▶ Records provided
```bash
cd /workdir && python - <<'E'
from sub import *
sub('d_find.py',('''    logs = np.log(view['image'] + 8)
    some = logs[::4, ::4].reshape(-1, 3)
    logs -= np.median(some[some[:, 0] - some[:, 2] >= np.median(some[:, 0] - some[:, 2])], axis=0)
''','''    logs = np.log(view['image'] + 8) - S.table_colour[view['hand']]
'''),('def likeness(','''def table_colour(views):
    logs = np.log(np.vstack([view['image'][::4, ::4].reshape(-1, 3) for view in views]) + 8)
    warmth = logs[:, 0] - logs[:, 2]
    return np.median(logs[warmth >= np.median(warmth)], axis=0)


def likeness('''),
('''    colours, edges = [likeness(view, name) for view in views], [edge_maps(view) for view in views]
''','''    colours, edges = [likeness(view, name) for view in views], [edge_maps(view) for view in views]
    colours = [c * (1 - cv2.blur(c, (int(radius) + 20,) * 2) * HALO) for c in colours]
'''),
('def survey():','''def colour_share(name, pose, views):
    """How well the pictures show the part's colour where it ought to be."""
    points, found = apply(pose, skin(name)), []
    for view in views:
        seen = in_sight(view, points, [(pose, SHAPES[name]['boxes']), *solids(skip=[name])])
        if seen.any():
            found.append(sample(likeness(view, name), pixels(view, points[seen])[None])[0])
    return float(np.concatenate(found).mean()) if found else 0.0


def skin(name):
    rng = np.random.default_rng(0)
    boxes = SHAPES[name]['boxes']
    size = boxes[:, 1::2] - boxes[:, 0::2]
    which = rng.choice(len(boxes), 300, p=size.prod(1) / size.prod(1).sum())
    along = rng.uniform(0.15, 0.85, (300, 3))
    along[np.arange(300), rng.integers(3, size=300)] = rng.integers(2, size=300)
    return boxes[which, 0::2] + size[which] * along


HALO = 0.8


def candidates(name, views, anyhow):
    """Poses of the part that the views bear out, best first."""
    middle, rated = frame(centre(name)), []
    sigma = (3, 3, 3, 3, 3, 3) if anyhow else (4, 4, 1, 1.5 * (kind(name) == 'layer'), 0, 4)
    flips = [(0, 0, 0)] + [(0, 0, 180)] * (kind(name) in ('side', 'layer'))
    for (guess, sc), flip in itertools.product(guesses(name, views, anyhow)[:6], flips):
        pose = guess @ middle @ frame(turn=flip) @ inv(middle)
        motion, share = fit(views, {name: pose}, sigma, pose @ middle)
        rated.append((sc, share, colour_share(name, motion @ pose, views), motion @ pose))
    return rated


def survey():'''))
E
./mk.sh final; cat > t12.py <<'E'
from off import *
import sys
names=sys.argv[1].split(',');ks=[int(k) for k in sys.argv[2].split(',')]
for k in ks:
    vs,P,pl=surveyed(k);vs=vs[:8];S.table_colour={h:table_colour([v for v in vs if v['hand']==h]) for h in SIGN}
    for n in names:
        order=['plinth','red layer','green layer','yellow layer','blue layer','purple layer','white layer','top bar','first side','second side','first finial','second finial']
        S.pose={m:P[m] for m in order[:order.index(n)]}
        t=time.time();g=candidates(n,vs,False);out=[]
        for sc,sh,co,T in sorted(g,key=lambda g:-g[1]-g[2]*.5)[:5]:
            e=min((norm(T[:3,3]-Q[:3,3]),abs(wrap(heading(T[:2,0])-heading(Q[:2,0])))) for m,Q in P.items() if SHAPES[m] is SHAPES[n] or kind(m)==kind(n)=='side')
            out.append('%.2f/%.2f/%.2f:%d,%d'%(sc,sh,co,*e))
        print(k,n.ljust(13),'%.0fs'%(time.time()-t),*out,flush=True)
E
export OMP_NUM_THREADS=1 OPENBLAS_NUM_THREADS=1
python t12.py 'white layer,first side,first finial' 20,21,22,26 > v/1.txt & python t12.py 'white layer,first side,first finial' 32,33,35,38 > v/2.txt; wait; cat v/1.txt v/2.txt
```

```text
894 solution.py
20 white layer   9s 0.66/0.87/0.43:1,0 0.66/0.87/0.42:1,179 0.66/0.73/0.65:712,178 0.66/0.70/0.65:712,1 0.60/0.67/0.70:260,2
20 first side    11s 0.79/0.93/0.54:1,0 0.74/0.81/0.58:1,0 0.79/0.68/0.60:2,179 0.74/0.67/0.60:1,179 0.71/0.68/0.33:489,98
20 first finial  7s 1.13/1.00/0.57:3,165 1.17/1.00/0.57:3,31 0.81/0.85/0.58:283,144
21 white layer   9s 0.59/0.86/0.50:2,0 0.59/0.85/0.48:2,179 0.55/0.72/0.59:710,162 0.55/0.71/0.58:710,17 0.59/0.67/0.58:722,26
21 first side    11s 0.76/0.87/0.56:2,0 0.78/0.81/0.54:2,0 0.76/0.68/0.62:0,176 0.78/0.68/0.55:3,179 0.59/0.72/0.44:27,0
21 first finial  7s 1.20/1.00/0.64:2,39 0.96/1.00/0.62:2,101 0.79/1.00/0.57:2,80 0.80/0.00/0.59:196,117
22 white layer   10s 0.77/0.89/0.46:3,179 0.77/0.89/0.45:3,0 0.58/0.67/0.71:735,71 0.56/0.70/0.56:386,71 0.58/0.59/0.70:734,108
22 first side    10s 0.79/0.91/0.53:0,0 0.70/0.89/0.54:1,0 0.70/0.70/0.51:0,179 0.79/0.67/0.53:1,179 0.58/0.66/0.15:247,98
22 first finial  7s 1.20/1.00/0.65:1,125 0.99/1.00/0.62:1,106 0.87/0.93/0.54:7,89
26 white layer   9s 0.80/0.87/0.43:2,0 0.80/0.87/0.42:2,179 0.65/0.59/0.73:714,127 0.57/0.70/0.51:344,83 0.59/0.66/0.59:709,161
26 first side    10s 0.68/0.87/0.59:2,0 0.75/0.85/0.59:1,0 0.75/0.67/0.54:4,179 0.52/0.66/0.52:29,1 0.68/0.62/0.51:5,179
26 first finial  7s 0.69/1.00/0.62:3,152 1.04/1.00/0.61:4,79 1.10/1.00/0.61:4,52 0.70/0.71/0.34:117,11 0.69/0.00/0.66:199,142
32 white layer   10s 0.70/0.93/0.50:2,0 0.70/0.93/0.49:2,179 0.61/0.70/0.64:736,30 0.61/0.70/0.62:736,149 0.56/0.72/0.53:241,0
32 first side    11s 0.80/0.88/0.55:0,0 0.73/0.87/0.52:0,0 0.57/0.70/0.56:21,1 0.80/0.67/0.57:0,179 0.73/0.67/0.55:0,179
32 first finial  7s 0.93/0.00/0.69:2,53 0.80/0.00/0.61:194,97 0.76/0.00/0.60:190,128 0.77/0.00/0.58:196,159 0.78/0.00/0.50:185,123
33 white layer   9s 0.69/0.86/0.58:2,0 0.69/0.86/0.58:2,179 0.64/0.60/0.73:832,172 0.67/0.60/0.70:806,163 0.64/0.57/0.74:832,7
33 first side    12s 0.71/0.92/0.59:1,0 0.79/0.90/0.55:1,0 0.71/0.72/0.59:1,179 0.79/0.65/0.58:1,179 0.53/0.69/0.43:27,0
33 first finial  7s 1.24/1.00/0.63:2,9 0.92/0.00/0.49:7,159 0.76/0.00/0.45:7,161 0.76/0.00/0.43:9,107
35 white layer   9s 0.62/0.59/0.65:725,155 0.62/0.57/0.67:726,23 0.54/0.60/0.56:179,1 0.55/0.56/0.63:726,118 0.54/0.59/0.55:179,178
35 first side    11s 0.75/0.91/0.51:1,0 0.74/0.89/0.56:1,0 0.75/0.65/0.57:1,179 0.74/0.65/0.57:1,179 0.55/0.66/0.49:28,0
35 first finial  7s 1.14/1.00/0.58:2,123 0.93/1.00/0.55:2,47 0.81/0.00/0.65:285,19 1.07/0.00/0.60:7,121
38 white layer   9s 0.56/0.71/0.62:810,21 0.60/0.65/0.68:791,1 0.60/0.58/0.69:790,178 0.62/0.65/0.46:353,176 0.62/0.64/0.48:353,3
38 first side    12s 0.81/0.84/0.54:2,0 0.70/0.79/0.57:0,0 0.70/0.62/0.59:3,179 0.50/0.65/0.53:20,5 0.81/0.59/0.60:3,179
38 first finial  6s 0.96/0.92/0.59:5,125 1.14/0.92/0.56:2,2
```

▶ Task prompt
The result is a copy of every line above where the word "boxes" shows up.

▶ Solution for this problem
        seen = in_sight(view, points, [(pose, SHAPES[name]['boxes']), *solids(skip=[name])])
    boxes = SHAPES[name]['boxes']
    size = boxes[:, 1::2] - boxes[:, 0::2]
    which = rng.choice(len(boxes), 300, p=size.prod(1) / size.prod(1).sum())
    return boxes[which, 0::2] + size[which] * along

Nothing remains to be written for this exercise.